I’m lost, Slaney said. I admit it. He tossed the man a lighter. He had to throw it overhand and the lighter winked into the fog and clattered on the bottom of the wooden boat.
It was a silver lighter and the man picked it up and smoothed his thumb over the engraving and held it out in front of him to read it and then flicked the top back with his thumb and rolled the gauged wheel and the flame leapt up and did battle with the faint breeze. It was a transparent and weak flame, just a colourless crinkle of the air above the lighter, burning a clear hole through the dense fog that lasted only a few seconds.
The man lit his cigarette and tossed the lighter back and it went end over end between the boats in the fog and slapped into Slaney’s upheld hand.
Follow us in, the old man said.
Give me a minute here, Slaney said. He went below and spoke to Hearn and he was in favour.
Follow him in, Hearn said. We don’t have a choice.

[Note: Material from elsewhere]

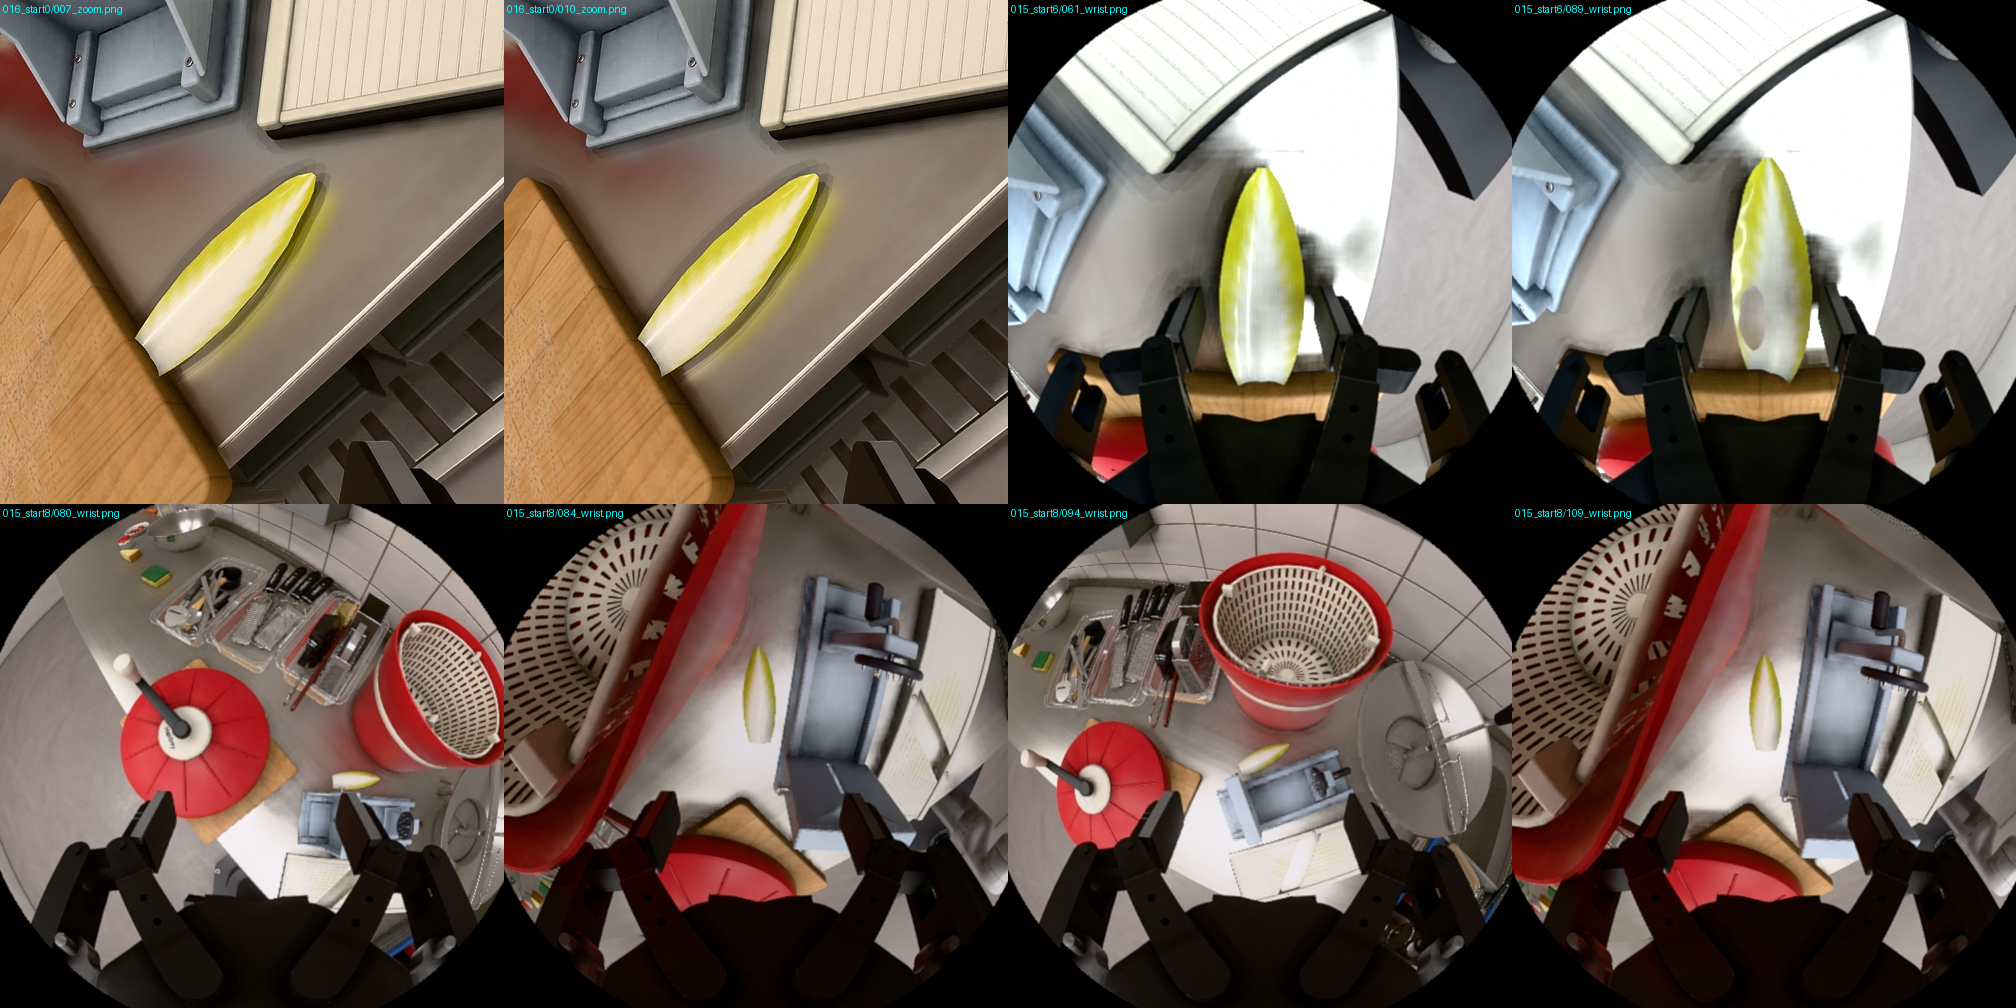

The entire town had come out onto the wharf. There must have been three hundred people waiting. They stood in their overcoats and gaiters and the women had scarves on their heads tied under their chins and some had curlers under the scarves and there were two young girls came to the doorway of the fish and chips shop and they were wearing white aprons that seemed very white in the fog and the young children leaned into their mothers and some of them were coming down the hill in pairs and some of them were on bikes with banana seats and plastic streamers flying from the handlebars.
There were young girls in tight plaid bomber jackets and jeans, smoking cigarettes, and people had parked their cars on the shoulder of the road and left them idling and there were some men unloading their catches, paying no attention.
Slaney was upon them before he saw them because of the fog. The old guy was cute as a fox: all the Old Testament talk about being lost.
The crowd didn’t seem to be saying much. They looked different from the crowd in town, shabbier and more robust. They were intent, as they might have been in church, and some of them had crossed their arms over their chests, or they leaned in to talk to a neighbour, not taking their eyes off Slaney.
When they’d docked, the cops swarmed the boat and Hearn came up with his hands behind his head, elbows out.
Slaney was pretty certain the cops hadn’t said put your hands up but Hearn already saw the story of their capture as something worthy of telling and he wanted to look the part.
There was a stink of fish. The call of a gull. All of this came back while Slaney lay on his cot, hands behind his head, looking up at the mattress pressing through the slats of the bunk above him.
Name
Slaney headed back
to the train station at dawn the next morning. The rain from the night before was steaming off the pavement. It was just a night; Hearn didn’t need to know about Ottawa.
He walked past the parking lot of an abandoned strip mall with graffiti scrawled across the sodden plywood covering the storefront windows. A child’s tricycle sat in a puddle under a street lamp.
Down a side street Slaney saw a man who looked like he was walking into a blizzard of snow. The front of his clothes and shoes and his face and even his eyelashes were pure white and it made his eyeballs look yellowish and blue-veined and watery and his lips wet and red, and his teeth were nicotine-stained. The man was standing behind a truck, smacking his arms against his sides, sending up little puffs of white dust. Another man in the back of the truck had been tossing him sacks of flour and one had broken when the guy caught it.